Борьба с пьянством и свиным гриппом
– Когда вы начали менять состав, то сообщили, что в группе началась борьба с пьянством. А как боретесь-то?
– С алкоголем борьба бесполезна, просто нужно контролировать количество. У меня лично оно снизилось. То же самое, в общем-то, и с музыкантами группы. Каждый сейчас контролирует себя сам. Просто не доводит себя до свинского состояния. Потому что иначе… Вот сейчас существует новая версия того, что свиной грипп как раз происходит от чрезмерного потребления алкоголя! А если в меру, то вы никогда не заболеете.
Что касается всего остального, то я крайне рад, что у меня изменилось мировоззрение. Я сам поменялся. Я никогда не представлял, что могу так измениться. От каких-то циничных и, может быть, даже надменных представлений об окружающем мире я пришел к такому очень сентиментальному восприятию жизни. Либо я впадаю в детство, либо становлюсь ближе к Господу Богу, не побоюсь этих слов.
– Вы говорили, что отныне любите белое вино, и упомянули о собственных виноградных плантациях в Калифорнии…
– У меня есть хороший приятель Дима. Дима уехал в Калифорнию лет двадцать назад.

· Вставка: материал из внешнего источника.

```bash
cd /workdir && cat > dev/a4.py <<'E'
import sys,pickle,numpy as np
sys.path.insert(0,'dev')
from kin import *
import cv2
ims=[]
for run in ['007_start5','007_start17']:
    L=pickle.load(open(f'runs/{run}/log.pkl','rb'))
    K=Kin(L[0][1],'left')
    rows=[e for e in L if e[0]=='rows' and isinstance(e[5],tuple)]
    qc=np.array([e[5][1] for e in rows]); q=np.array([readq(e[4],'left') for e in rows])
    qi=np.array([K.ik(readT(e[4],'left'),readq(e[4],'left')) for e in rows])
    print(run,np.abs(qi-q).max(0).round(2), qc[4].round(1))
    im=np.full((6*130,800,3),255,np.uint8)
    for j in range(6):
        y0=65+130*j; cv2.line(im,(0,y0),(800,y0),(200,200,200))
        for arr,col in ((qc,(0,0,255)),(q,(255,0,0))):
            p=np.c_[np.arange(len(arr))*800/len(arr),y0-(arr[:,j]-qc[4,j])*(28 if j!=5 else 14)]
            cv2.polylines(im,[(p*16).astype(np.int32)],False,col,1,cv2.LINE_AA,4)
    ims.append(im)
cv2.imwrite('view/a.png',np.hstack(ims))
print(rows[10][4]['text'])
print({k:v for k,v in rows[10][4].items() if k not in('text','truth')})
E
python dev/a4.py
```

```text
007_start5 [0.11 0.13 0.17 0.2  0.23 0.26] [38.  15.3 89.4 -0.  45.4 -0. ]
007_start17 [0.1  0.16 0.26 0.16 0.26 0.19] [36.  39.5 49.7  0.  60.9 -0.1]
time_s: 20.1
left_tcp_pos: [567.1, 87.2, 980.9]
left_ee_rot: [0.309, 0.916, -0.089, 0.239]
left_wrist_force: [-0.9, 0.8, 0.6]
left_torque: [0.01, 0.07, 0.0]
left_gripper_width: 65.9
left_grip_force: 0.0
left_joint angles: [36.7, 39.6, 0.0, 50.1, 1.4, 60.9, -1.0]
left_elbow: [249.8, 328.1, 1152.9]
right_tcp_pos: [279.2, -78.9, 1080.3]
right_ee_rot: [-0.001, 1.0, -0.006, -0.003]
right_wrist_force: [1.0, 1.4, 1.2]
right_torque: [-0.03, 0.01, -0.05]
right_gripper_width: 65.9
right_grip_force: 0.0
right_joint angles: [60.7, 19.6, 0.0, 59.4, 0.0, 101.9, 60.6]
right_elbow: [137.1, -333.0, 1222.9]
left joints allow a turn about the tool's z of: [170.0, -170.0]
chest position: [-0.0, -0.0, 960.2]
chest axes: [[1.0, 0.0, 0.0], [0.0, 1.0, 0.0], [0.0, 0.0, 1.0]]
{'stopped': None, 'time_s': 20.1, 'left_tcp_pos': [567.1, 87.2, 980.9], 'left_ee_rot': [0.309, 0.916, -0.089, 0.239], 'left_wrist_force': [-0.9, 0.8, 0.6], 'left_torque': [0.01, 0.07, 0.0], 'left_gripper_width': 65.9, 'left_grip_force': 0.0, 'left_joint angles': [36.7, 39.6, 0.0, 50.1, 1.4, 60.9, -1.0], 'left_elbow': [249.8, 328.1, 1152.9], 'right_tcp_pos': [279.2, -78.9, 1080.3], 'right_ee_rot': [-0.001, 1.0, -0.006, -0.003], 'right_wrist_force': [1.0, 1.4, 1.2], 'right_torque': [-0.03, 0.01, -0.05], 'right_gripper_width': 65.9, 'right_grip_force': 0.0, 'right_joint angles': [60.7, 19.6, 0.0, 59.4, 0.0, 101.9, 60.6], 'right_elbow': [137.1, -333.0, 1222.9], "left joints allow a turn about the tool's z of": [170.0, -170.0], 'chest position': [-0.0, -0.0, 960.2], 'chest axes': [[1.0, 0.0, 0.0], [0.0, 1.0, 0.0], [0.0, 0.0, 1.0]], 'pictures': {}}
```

Он дважды пытался повеситься, потому что у него не складывалась там жизнь. Он художник, но работал на бензоколонке. А потом вдруг нашел себя в веб-дизайне. Оформил кучу всяких сайтов, в том числе Майклу Джексону, Мадонне и даже Биллу Клинтону, о чем у него дома висит наградная грамота. Он живет сейчас в Сан-Карлосе в доме, который не влез в мой фотообъектив, потому что он слишком большой. Ему там скучно, ему там выпить не с кем. И он купил мне небольшое поместье, оно приносит всего тридцать тысяч долларов в год прибыли. И я не знаю, что с этим делать. Потому что жить там я не смогу. Но там есть вино. Недалеко живет, по-моему, Стинг, а через два участка – Фрэнсис Форд Коппола. Так что соседи у меня очень теплые будут. И, собственно говоря, после этого подарка я задумался. Взял лист бумаги и написал слева и справа, чего мне хочется в этой жизни и что я уже имею, и стал зачеркивать – это у меня есть, это есть. И понял, чего не хватает. Я неделями не вижу солнца, а мне оно необходимо. А жить в вечной весне – есть в этом некое счастье. Поэтому буду там пить вино и созерцать окружающую действительность.